The genomics core facility of the IBENS follows the recommendations of the IBiSA charter, and is operating on a certified quality process. We are member of the national infrasctruture France Génomique, initiated by the governmental program “Investissement d’Avenir”, and we actively participate to developing its technology roadmap.
Our services are open to the scientific community, as well as commercial companies.
Several committees were set up to follow the activities of the core facility throughout time:
Internally, a management committee meets every week to check on the status of every projects and functioning of the core facility, and every month to follow the R&D projects that allow us to stay at the state-of-the-art of genomic applications.
Since 2010, the genomics core facility proposes high-throughput sequencing with the Illumina short reads technology. Sequencers are regularly renewed to follow technical evolutions. A NextSeq 2000 was acquired in 2021. With this high-throughput sequencing technology, the core facility has focused on applications in functional genomics, with RNA-seq protocols (small quantities, mRNA…)
In 2016, the genomics core facility has acquired the technology MinION of Oxford Nanopore Technologies (ONT). It allows long-reads sequencing, and thereby full-length sequencing of transcripts. This is better suited for certain applications to analyse RNA (splicing, stability, epigenetics). In 2022 we puchased a very high throughput ONT PromethION sequencer to reinforce our offer in long-reads sequencing.
We have acquired in 2017 a Chromium from 10x Genomics. This technology at the scale of single-cells is at the disposal of our collaborators, and enables to sequence RNA in unique cells, on an Illumina sequencer. Since 2022, we propose long-read sequencing in single cells on the ONT technology, to enable a more precise analysis of transcripts.
In 1998, Institut Curie, ESPCI and Ecole normale supérieure (ENS Paris), have established one of the first French core facility dedicated to transcriptomic data output and analysis. Once created, the genomics core facility of the Montagne Sainte-Geneviève was aiming at making genomic equipment reachable. The goal is to help laboratories with their high-throughput projects and popularize great-scale technics through the scientific community. By achieving these goals, we are recognized on national scale thanks to approvals from RIO (Réseau Inter Organismes: CNRS, INSERM, INRA et CEA) in 2002, RNG (Réseau National Génopôle) in 2005 and IBiSA (Infrastructures en Biologie Santé et Agronomie) in 2008.
As IBiSA renewed its approval in 2010, the genomics core facility of the Montagne Sainte Geneviève went into partnership with the high-throughput sequencing core facility of the Institut Curie. Genomic Paris Centre was taken on as partner by the France Génomique consortium, which is financed by the governmental funding program “Investissement d’Avenir”. More recently, in 2018, we have extended our activity to microgenomic, and enlarged our perimeter by integrating the high-throughput qPCR facility of ENS. In 2021, the genonics core facilities of Institut Curie and ENS have been renewed thier IBiSA approval indenpendly; the ENS genomics core facility has been renamed as GenomiqueENS.
Our activity started with DNA microarrays.

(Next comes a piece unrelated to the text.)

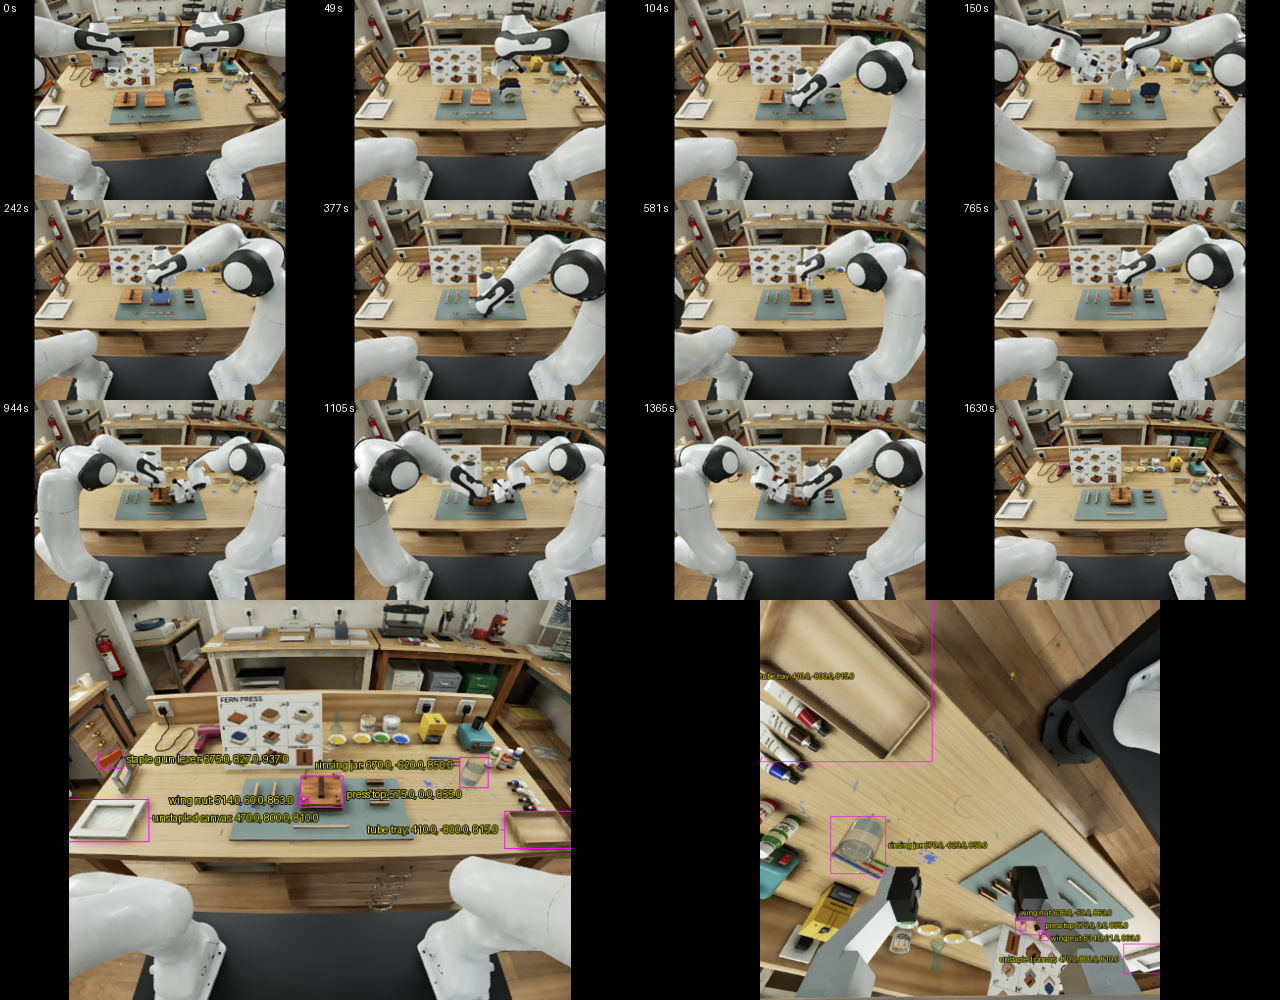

From 2002 to 2006, more than 8,000 microarrays were produced: pan-genomic DNA chips (mouse, yeast, fruit fly) and more specific projects (diatoms, nervous system development in mouse, repeated and CGH regions in human). These microarrays were related to more than 130 projects across 9 European countries, with users mainly from research institutes, hospitals and universities. Thanks to the improvement of the manufactured microarrays’ quality and the decrease of their costs, we transferred our local production to external suppliers – Agilent and Nimblegen – in 2006. Facing the rise of high-throughput sequencing in 2010, we gradually moved from DNA microarrays to RNA sequencing, ending our support for biochips in 2013.
From 2007, high-throughput sequencing has brought about a revolution in the genomic landscape. We have participated in this transition in 2008 with trial projects and we chose to emphasize on the data analysis automation. It was only in 2010 that we decided to invest in a high-throughput sequencing machine – an Illumina HiSeq – that was installed in spring 2011.
We have upgraded to a NextSeq 500 in 2015, then a NextSeq 2000 in 2021. This choice has enabled us to acquire one of the most flexible and reliable device on the market at the time, but also to offer help in data analysis to our users as soon as the opening of our sequencing activity. We have conducted more than 280 projects comprising more than 3,200 samples from 2015 to 2020. Since 2016, we also provide long read sequencing based on the Oxford Nanopore Technologies sequencers.